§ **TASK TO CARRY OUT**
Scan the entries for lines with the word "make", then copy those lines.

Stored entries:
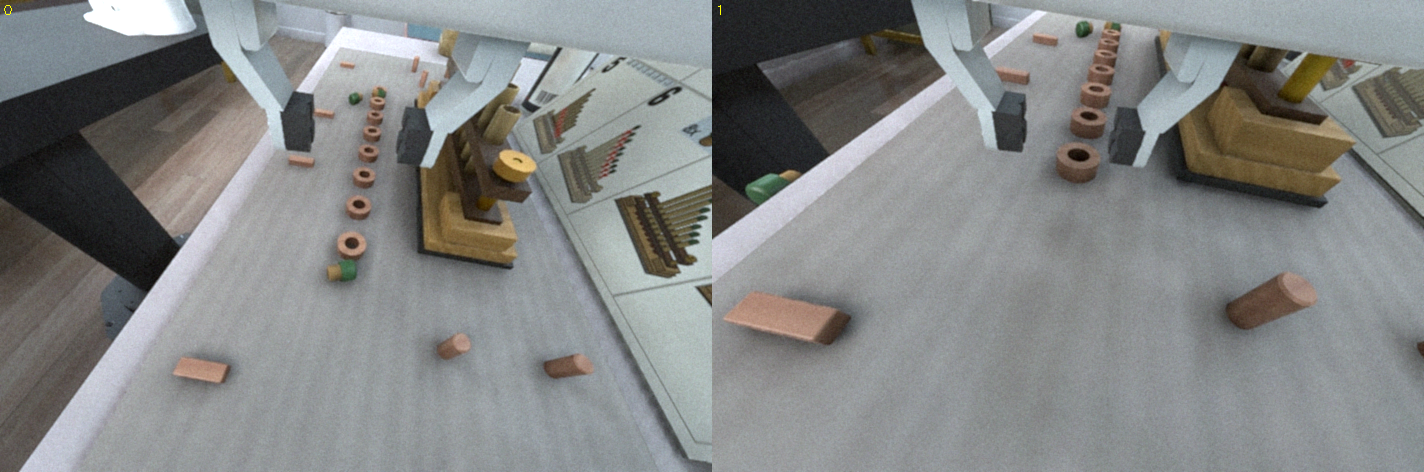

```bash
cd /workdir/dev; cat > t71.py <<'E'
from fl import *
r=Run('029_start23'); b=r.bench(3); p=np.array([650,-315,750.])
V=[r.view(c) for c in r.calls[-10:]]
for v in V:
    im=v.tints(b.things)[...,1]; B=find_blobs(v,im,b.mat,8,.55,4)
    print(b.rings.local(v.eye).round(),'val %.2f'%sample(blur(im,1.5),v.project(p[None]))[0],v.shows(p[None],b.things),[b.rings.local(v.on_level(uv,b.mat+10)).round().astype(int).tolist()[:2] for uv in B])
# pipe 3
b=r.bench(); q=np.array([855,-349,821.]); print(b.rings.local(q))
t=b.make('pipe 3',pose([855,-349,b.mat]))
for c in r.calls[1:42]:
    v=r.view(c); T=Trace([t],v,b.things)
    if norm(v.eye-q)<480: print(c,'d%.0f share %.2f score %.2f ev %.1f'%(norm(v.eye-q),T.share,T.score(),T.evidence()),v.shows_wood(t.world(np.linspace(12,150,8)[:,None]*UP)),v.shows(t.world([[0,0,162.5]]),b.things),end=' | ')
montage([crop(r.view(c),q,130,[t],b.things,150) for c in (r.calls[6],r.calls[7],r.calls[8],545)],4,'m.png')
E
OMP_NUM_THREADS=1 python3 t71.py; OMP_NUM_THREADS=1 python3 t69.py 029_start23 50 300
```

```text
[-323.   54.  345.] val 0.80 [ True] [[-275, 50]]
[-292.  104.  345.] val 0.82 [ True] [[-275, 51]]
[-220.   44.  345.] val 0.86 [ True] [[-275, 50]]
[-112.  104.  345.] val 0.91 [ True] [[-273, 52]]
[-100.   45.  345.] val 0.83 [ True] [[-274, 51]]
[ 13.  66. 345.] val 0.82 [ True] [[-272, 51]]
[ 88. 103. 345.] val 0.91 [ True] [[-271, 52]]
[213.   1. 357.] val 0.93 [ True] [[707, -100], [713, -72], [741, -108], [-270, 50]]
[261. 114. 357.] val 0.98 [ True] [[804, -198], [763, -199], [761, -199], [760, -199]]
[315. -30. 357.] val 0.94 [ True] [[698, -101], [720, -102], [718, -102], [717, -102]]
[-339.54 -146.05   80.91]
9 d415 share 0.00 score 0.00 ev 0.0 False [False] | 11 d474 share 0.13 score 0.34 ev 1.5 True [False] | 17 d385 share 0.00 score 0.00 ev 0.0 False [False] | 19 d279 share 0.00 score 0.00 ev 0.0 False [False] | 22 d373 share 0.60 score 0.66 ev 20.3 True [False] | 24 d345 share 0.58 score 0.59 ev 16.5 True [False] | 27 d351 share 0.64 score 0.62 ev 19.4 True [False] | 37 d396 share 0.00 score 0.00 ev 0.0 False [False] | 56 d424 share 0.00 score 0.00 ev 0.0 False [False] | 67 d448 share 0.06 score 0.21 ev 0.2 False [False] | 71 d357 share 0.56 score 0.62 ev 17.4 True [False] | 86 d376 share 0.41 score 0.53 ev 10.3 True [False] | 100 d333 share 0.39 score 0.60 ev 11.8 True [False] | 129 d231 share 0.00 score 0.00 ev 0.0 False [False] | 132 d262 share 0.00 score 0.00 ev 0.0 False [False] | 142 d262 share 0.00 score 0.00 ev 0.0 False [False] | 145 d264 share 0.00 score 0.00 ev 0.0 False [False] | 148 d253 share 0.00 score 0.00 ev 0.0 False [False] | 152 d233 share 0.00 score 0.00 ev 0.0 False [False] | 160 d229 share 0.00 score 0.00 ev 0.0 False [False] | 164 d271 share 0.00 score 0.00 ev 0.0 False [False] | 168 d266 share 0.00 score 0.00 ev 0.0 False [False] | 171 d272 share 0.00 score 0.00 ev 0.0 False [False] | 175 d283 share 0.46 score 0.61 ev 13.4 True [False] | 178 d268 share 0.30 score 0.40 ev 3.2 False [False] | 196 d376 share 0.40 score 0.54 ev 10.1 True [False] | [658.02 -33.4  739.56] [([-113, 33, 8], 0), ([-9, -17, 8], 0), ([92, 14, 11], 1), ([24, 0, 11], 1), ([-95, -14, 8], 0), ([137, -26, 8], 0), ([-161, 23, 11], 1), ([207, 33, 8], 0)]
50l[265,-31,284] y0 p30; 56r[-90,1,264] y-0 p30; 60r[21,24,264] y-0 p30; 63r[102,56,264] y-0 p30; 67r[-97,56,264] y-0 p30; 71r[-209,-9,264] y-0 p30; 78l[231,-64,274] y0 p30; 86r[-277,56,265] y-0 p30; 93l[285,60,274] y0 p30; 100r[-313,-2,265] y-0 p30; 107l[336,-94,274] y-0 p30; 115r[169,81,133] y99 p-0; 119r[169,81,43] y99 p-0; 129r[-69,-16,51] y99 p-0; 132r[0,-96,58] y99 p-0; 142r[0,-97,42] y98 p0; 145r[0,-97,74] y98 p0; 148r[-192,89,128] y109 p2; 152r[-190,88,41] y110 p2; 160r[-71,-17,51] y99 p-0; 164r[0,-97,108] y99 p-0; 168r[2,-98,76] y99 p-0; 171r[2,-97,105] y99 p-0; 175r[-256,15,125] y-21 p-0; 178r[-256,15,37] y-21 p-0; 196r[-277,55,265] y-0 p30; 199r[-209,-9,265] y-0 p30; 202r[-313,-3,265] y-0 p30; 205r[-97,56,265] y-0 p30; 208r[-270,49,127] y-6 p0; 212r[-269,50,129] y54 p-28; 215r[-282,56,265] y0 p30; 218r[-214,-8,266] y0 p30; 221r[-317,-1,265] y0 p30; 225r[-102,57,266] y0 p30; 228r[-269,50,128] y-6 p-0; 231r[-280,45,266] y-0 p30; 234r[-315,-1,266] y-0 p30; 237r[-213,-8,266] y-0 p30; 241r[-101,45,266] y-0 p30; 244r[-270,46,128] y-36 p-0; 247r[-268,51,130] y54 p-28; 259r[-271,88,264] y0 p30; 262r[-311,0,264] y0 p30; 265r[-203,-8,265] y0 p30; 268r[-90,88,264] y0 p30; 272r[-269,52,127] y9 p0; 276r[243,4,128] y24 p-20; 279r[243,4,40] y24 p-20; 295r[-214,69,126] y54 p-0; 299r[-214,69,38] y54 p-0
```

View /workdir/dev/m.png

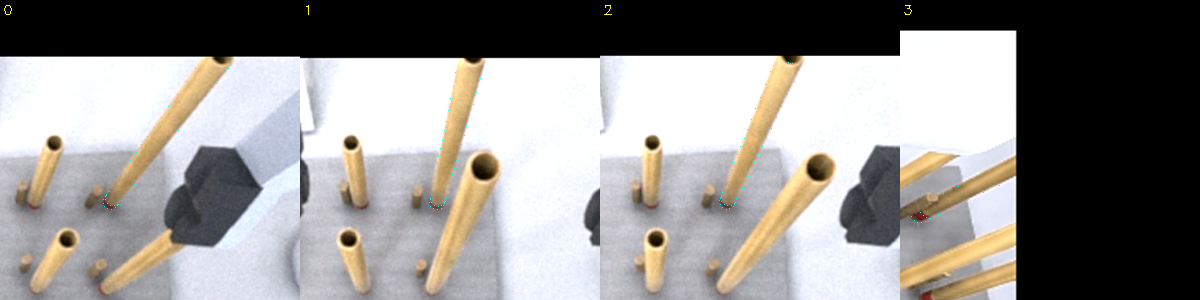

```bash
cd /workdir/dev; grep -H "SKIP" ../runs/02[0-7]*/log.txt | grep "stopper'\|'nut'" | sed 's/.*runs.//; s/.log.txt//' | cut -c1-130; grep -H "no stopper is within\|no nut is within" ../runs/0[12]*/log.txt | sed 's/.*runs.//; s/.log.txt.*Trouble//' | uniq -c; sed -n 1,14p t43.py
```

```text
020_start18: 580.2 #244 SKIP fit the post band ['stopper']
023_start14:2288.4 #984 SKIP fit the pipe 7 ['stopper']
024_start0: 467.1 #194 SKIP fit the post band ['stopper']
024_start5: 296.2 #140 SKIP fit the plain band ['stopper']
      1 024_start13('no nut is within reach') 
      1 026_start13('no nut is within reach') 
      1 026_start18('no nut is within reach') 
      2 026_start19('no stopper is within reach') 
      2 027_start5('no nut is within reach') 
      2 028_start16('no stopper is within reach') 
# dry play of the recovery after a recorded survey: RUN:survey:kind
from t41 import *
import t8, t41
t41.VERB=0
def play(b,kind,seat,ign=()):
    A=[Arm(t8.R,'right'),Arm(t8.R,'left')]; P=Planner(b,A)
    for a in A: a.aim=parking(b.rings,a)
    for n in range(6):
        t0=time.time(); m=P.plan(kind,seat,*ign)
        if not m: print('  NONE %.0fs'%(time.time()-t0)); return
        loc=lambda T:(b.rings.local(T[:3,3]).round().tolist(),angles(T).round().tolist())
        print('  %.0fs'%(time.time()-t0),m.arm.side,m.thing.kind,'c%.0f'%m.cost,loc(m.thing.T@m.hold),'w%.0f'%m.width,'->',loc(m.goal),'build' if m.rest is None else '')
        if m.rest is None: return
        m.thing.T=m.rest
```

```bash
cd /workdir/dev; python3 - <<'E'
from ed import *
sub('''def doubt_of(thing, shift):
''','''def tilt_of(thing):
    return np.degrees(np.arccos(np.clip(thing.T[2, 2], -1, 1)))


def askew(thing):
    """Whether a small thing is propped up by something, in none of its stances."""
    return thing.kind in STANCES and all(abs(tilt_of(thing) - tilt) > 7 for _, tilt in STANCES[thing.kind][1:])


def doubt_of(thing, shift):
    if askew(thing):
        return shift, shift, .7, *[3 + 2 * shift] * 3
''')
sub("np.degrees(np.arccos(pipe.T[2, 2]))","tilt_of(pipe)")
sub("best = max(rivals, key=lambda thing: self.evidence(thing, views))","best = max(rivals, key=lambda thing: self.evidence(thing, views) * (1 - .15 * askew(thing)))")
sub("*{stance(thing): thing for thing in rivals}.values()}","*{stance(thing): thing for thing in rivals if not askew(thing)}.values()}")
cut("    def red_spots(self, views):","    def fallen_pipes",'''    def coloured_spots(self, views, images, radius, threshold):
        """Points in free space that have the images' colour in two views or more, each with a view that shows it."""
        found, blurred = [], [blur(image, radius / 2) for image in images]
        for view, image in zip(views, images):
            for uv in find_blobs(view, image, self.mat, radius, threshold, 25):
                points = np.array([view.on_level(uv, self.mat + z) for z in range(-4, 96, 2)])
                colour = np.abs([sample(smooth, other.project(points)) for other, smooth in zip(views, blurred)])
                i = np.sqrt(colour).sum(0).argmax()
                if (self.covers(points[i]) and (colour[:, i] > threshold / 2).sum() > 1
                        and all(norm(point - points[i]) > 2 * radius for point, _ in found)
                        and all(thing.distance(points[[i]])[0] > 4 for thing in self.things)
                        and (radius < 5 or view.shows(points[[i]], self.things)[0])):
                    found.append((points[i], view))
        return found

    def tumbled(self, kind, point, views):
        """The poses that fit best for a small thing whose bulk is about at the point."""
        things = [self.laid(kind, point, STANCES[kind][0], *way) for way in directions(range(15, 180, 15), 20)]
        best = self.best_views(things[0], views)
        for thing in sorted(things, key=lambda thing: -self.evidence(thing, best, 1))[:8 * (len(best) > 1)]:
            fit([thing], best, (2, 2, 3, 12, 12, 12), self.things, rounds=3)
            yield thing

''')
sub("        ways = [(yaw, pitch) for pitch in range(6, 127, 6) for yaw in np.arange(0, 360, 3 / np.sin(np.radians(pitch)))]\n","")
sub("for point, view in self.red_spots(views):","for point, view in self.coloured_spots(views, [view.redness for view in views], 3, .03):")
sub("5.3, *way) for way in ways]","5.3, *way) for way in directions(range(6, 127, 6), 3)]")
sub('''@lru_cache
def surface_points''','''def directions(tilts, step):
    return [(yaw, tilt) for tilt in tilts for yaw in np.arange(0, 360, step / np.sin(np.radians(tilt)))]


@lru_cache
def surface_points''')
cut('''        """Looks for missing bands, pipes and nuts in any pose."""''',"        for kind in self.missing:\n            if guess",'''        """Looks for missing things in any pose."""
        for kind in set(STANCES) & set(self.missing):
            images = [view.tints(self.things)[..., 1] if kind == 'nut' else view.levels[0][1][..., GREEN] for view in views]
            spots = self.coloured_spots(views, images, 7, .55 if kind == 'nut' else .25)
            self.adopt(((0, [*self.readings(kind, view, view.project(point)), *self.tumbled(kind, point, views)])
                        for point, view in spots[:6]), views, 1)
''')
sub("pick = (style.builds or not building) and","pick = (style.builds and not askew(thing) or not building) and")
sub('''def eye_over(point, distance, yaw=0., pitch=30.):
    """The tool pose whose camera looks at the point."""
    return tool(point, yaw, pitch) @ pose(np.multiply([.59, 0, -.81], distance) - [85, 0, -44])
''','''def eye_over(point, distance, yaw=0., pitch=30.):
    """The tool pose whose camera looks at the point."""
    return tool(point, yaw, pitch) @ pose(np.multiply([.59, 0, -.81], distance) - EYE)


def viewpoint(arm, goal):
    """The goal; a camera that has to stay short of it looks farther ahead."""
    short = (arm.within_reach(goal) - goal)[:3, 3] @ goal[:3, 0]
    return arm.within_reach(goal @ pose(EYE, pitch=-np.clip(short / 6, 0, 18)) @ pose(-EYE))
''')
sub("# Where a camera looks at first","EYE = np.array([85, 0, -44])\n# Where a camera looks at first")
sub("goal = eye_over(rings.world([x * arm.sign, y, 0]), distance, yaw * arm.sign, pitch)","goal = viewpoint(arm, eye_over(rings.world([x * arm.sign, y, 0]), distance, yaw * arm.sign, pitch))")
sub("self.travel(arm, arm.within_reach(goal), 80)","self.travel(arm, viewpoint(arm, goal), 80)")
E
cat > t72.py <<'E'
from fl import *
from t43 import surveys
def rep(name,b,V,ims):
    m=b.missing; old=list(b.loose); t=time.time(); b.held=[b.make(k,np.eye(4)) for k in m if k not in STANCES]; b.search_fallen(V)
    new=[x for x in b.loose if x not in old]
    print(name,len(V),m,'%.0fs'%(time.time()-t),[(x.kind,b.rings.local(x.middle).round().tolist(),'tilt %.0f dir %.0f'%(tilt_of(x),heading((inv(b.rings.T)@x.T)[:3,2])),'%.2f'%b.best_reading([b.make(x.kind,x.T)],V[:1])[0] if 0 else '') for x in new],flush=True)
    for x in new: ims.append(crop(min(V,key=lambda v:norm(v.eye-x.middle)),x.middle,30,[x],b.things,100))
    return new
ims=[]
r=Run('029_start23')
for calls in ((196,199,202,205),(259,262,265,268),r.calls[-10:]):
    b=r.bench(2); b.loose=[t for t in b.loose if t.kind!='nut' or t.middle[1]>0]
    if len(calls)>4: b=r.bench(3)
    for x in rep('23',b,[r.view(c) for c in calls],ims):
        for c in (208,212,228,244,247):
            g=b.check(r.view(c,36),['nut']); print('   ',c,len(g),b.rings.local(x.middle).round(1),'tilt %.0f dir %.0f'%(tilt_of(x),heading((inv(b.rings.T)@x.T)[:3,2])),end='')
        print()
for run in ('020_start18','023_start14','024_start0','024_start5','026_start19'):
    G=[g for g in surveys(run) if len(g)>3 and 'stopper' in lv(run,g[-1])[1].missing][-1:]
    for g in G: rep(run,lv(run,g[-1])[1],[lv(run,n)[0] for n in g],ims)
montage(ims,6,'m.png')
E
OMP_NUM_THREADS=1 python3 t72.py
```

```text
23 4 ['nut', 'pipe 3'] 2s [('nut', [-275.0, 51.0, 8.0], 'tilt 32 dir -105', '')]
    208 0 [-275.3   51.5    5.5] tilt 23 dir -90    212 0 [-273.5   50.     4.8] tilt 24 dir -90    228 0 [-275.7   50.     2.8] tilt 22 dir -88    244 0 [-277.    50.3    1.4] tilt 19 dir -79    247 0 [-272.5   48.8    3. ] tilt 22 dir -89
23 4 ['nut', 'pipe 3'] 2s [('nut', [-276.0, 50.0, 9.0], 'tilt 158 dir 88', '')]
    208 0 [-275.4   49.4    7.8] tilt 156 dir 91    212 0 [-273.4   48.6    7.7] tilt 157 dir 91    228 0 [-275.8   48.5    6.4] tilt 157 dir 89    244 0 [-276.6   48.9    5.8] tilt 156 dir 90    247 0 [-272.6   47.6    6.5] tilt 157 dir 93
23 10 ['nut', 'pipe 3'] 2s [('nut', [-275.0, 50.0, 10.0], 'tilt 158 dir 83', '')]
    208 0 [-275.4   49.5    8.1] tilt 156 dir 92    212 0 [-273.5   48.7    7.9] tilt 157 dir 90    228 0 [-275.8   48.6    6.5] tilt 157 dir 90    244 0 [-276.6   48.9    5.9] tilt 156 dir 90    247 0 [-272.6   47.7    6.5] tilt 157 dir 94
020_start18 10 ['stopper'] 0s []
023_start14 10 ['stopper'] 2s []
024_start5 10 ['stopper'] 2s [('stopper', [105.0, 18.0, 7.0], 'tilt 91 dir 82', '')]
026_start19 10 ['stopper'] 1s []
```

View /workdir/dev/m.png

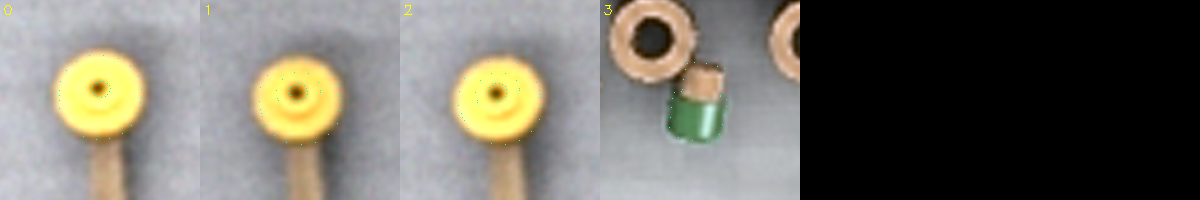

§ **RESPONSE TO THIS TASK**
t=b.make('pipe 3',pose([855,-349,b.mat]))
    m=b.missing; old=list(b.loose); t=time.time(); b.held=[b.make(k,np.eye(4)) for k in m if k not in STANCES]; b.search_fallen(V)
    print(name,len(V),m,'%.0fs'%(time.time()-t),[(x.kind,b.rings.local(x.middle).round().tolist(),'tilt %.0f dir %.0f'%(tilt_of(x),heading((inv(b.rings.T)@x.T)[:3,2])),'%.2f'%b.best_reading([b.make(x.kind,x.T)],V[:1])[0] if 0 else '') for x in new],flush=True)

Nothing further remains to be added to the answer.